Al Qaeda in the Arabian Peninsula commander Nasr Ibn Ali al-Ansi's 12-minute message declares brothers Said and Cherif Kouachi
to be -- in the group's eyes -- "heroes" who "were assigned and accepted and fulfilled" a task.
It claims that much of what remains of al Qaeda's command was somehow involved in choosing the Charlie Hebdo magazine
as a target. Several times, it evokes the name of Osama bin Laden, and his successor, Ayman al-Zawahiri
-- names that, in the current focus on ISIS' rampage across the Middle East, seem almost to hail from a time of jihad past.
A vital part of the claim is its insistence that Amedy Coulibaly
, the gunman who attacked the kosher grocery store, was not part of their operation, but his attack coincided with theirs as "good fortune." Coulibaly left a long video in which he pledged Bayat, or allegiance, to Abu Bakr al-Baghdadi, the head of ISIS. This hints at the growing and deeply troubling "rivalry" of sorts between ISIS and the older brand of jihad -- al Qaeda.

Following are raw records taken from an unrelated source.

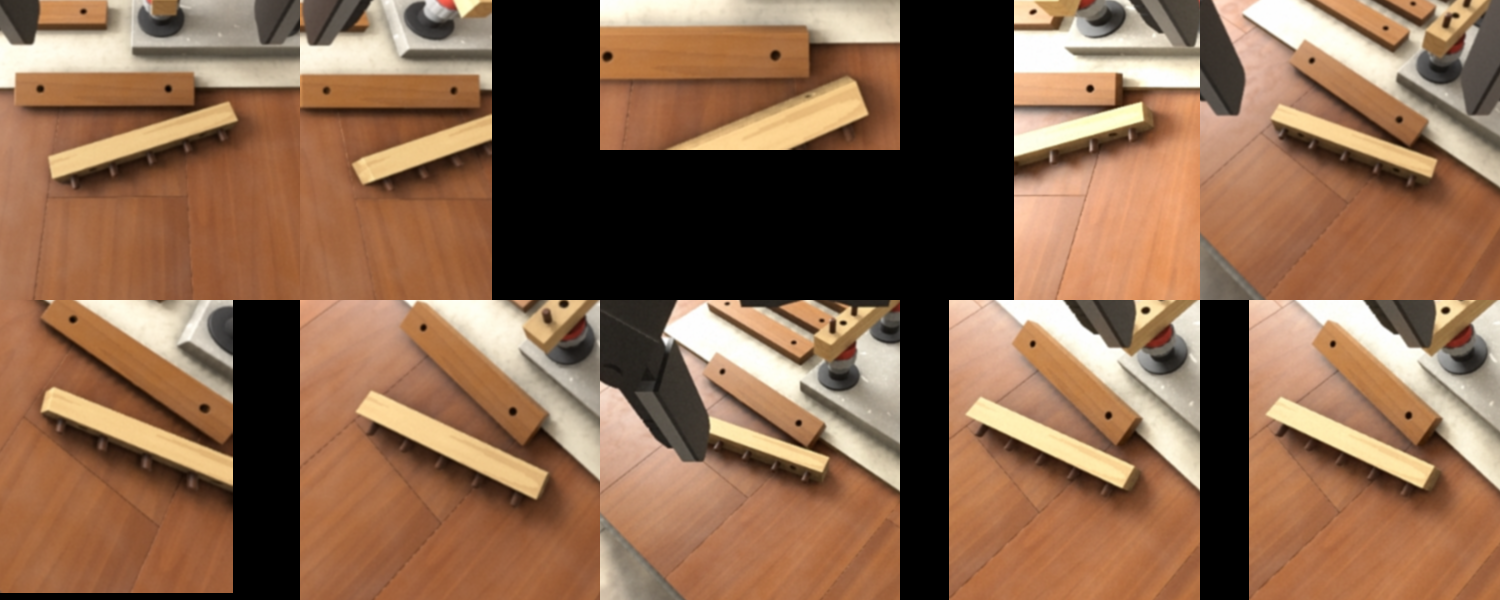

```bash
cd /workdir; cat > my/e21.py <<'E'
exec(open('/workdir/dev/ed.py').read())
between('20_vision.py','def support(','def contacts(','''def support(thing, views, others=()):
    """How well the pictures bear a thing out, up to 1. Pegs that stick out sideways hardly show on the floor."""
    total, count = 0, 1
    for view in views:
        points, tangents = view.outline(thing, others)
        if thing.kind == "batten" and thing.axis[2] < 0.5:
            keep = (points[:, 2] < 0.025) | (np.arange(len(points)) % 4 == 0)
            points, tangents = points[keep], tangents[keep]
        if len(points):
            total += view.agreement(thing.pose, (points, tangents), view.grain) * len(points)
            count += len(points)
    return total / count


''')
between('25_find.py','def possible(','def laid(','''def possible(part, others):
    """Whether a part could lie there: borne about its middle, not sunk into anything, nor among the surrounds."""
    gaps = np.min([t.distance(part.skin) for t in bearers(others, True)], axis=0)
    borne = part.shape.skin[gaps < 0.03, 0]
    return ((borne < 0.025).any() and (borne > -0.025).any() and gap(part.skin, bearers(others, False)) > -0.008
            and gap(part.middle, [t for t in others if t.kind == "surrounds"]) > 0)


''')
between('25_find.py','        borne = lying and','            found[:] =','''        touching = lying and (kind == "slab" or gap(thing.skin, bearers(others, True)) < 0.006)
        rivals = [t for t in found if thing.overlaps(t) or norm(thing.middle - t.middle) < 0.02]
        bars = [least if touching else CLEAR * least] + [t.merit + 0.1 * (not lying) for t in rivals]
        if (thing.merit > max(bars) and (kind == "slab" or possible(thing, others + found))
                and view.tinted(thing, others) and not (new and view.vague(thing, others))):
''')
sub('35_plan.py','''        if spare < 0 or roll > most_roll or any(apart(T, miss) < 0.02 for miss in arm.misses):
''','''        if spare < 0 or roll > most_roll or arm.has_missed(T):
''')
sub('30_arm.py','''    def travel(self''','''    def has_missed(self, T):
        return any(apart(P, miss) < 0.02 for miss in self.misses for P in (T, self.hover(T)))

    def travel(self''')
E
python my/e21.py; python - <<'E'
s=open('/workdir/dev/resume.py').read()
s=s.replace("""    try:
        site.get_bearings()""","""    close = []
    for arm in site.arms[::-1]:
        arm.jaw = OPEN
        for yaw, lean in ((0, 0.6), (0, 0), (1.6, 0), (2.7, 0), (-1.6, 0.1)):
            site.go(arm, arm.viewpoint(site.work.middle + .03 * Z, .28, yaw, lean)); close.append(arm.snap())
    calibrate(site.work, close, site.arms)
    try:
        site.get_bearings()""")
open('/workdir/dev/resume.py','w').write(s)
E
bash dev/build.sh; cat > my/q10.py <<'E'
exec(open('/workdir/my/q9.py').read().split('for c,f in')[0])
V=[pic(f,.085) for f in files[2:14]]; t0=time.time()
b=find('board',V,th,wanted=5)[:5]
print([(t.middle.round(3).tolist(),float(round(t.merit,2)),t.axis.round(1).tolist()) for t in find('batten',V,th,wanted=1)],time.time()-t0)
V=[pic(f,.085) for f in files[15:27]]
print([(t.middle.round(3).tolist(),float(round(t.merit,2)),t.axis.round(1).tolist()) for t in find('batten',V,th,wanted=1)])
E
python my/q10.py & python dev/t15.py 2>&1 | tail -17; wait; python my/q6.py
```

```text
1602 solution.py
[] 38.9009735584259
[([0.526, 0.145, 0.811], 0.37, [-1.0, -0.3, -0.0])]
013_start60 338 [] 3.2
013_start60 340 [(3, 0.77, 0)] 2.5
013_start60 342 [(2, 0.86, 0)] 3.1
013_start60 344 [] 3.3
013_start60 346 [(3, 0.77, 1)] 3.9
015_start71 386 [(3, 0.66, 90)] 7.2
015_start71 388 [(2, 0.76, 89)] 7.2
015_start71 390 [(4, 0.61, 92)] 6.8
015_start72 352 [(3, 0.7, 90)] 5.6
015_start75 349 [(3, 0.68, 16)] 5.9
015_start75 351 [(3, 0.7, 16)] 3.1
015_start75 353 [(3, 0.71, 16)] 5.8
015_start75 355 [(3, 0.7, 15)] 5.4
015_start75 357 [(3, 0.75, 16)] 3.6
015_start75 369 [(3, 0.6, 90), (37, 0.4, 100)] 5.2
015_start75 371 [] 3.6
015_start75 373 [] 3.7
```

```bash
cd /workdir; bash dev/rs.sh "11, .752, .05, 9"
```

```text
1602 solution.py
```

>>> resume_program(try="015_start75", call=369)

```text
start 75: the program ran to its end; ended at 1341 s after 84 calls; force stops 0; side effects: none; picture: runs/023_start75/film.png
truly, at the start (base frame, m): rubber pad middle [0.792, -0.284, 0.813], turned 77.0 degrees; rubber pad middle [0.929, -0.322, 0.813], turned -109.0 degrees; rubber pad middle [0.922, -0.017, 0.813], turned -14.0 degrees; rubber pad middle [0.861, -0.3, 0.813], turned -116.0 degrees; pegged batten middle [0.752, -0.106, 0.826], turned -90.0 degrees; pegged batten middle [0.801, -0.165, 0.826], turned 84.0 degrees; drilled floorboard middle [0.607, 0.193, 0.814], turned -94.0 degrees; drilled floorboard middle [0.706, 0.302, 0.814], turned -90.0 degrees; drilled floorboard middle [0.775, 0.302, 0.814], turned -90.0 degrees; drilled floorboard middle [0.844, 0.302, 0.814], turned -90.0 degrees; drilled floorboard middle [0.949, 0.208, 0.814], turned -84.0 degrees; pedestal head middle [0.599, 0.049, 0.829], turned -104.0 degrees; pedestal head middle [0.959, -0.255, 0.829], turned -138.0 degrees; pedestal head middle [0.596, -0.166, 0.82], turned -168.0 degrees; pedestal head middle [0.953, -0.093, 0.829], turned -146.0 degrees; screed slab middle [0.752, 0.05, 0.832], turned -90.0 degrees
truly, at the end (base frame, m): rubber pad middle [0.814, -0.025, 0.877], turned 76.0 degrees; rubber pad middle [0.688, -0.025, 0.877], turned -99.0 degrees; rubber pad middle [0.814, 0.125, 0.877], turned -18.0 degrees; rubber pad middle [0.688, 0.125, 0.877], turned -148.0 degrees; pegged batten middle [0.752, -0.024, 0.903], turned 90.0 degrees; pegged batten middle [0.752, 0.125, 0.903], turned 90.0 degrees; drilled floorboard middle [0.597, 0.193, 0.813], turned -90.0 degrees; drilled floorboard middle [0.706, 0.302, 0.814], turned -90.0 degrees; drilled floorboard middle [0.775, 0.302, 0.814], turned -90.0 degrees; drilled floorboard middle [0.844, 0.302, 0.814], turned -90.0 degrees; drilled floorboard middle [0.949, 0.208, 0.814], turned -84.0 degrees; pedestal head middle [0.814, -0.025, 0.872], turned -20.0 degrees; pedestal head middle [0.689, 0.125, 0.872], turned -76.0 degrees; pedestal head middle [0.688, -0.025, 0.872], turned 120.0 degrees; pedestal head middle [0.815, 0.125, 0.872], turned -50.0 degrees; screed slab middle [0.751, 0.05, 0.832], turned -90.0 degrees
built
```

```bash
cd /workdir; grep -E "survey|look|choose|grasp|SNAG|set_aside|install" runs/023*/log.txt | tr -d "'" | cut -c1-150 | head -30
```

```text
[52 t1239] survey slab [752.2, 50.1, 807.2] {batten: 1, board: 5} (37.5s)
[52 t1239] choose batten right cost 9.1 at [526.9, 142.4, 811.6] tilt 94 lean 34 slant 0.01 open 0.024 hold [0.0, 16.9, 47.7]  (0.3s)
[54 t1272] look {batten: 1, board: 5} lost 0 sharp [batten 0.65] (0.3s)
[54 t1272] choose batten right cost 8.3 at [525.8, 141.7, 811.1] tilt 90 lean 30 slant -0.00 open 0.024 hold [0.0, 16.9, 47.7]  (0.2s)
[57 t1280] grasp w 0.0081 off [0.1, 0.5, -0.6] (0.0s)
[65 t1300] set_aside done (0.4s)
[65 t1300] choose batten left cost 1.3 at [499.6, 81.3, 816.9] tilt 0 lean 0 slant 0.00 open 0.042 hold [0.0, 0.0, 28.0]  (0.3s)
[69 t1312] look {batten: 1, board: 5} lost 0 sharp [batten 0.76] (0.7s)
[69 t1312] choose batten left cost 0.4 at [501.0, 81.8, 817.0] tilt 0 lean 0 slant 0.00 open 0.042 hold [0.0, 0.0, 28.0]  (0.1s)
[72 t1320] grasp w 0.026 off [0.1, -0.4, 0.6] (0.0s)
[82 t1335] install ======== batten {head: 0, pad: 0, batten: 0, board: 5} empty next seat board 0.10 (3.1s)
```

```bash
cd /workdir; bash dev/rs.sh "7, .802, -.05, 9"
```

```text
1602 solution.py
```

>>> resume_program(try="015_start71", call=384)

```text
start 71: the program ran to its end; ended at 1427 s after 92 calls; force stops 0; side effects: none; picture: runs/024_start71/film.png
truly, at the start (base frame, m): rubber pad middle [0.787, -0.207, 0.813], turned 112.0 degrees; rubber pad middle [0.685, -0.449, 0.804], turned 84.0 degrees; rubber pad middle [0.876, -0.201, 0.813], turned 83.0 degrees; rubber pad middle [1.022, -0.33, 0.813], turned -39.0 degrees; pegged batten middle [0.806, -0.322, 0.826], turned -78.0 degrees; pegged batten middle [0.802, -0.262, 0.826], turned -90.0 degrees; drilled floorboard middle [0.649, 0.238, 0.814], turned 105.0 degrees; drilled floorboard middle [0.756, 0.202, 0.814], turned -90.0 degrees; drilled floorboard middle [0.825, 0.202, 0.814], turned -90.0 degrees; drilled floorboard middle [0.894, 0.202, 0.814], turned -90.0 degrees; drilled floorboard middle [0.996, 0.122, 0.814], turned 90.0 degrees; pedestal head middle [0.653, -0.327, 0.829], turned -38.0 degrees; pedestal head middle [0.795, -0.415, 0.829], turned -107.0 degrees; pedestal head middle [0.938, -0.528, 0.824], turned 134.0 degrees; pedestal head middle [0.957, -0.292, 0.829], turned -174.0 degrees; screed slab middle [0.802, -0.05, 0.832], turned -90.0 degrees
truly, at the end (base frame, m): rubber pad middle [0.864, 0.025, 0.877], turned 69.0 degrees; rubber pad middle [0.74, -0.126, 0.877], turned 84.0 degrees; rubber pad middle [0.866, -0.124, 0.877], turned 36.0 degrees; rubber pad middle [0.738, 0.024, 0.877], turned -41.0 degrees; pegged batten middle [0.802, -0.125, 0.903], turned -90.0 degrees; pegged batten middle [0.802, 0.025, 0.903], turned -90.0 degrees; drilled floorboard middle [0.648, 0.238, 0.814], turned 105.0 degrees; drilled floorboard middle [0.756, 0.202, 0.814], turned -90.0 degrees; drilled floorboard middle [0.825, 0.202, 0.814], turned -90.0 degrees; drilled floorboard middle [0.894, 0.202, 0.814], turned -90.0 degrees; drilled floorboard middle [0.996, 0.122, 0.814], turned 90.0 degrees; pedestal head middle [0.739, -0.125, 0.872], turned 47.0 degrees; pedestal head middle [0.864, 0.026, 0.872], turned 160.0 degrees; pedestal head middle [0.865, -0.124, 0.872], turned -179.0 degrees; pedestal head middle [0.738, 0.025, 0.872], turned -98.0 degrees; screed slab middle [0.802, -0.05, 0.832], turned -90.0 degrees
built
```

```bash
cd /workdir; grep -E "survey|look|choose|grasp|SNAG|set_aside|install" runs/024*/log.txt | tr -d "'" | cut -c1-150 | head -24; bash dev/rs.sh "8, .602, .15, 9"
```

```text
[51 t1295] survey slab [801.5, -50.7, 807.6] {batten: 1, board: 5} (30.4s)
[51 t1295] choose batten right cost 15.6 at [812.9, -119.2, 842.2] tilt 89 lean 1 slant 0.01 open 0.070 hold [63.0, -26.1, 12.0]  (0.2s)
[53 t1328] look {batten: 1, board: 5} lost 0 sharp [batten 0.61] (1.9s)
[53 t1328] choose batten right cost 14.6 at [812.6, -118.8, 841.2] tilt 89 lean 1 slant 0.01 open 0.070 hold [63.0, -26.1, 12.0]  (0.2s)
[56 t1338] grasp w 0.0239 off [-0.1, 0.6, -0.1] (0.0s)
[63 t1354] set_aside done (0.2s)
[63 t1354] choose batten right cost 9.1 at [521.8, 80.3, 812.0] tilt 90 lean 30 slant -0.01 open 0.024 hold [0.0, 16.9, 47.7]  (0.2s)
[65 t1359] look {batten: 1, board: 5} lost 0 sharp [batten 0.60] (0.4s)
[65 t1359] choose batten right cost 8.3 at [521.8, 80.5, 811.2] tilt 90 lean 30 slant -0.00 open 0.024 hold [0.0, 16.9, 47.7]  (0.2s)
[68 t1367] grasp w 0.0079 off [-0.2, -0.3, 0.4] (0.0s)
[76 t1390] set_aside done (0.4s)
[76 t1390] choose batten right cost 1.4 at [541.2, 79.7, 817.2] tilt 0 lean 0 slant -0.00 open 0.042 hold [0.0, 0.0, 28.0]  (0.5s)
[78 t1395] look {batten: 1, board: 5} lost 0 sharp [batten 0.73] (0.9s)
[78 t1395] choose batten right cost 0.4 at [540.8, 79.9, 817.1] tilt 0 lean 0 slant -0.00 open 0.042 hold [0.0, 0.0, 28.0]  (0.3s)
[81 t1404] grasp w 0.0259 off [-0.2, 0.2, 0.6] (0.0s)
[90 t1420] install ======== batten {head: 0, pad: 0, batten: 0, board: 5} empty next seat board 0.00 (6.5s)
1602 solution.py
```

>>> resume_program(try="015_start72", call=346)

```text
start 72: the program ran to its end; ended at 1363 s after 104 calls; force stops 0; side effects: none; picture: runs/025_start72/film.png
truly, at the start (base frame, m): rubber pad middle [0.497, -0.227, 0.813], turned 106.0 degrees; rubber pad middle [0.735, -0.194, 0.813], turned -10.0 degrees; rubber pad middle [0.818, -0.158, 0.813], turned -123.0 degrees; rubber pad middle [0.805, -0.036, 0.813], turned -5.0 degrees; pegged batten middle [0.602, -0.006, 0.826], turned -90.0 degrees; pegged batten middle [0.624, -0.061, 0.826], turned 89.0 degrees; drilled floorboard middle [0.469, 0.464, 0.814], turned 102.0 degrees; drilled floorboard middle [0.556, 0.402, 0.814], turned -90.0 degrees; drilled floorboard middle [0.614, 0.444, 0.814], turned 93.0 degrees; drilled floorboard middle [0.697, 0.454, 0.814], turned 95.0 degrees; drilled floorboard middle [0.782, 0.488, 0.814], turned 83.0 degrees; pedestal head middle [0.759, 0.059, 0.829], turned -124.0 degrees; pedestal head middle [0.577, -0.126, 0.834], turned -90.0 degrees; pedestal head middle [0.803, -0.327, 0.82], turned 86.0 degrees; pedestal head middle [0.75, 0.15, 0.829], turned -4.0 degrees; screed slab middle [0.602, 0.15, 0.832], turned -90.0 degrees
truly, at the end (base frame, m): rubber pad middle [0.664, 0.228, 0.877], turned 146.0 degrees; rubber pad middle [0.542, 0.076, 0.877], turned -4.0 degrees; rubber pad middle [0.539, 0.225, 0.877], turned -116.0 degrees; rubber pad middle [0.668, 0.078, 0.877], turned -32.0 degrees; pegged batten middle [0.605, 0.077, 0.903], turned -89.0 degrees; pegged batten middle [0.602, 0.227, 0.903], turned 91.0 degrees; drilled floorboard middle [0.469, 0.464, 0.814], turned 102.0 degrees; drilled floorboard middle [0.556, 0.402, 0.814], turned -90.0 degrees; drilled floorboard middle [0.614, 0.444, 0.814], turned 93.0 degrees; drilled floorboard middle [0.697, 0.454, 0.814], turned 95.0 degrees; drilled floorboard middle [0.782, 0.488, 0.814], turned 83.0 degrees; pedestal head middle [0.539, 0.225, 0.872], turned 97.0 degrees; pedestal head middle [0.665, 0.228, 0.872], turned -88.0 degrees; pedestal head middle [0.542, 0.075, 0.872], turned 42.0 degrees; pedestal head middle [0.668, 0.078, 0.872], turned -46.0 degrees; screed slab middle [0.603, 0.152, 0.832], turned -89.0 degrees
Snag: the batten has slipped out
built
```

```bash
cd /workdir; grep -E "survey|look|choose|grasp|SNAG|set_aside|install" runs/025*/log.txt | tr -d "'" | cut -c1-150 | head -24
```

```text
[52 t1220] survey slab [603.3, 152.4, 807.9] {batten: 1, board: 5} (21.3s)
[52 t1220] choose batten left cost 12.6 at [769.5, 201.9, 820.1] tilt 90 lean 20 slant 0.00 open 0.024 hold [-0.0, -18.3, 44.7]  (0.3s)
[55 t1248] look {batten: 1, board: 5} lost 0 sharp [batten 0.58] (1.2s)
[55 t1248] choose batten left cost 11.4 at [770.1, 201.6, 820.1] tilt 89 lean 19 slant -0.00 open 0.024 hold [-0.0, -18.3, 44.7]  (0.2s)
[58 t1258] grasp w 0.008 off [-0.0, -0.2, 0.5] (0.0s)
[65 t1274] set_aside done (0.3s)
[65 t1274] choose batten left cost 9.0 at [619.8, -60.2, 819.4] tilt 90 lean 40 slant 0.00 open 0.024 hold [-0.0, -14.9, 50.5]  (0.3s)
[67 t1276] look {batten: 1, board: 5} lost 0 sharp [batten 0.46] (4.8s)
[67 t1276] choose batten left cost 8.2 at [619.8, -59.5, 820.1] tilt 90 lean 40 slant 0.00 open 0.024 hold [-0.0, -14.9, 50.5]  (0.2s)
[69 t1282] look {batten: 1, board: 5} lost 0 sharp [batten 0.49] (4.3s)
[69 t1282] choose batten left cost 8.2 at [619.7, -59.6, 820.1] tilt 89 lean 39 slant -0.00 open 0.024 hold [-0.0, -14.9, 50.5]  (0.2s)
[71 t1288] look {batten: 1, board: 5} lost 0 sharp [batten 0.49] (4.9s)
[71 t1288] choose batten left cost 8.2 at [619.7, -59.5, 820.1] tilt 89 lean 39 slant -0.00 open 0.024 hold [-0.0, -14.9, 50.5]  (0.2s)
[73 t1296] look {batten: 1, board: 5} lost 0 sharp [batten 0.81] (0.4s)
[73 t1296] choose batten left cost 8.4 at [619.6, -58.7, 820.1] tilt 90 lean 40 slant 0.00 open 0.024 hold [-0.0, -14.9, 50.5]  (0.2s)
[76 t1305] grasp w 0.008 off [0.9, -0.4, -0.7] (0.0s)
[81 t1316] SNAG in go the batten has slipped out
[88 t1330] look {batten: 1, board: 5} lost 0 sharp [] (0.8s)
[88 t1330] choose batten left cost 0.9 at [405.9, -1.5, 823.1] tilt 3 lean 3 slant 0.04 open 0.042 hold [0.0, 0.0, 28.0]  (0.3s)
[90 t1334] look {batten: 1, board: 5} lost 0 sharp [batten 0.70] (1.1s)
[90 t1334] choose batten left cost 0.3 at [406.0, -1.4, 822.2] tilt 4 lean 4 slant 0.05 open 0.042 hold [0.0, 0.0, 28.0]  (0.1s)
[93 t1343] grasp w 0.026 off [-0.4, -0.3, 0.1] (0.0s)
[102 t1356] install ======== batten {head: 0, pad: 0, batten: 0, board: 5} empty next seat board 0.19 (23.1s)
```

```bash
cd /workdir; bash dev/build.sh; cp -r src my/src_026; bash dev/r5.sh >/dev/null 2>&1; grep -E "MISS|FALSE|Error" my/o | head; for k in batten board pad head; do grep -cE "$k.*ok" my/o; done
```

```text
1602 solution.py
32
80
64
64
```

While it seems at first bizarre that two groups with fundamentally similar goals would conflict, the differing worlds of al Qaeda and ISIS have been apparent for some time now. Al Qaeda's franchise in Syria, al-Nusra Front, is hit by U.S. airstrikes along with ISIS, and both are described as terror groups by the U.S. government, but the al Qaeda affiliate does at times clash with ISIS for territory and resources. Last spring, al Qaeda's leader, al-Zawahiri, distanced himself from the newer, more savage hotheads of ISIS, a move that guaranteed -- for now -- their paths would continue to diverge.
Al Qaeda in the Arabian Peninsula's message Wednesday doesn't spell out how to connect the dots concretely between the Kouachi brothers' disturbed cries they were working for al Qaeda in Yemen and the Yemeni jihadis themselves -- that's something investigators have to work on to prove. Are there real and genuine logistical links between that Paris street and the radical cells training in the desert? But it does make some intriguing claims that are partially backed up by suggestions from some officials.
The al Qaeda in the Arabian Peninsula statement claims that the late Anwar al-Awlaki
was somehow involved operationally in the plan to target Charlie Hebdo. That is a hugely potent statement. Al-Awlaki, a recruiter and radical preacher for al Qaeda and an American citizen of Yemeni heritage, has long been dead -- killed by an American drone strike in 2011.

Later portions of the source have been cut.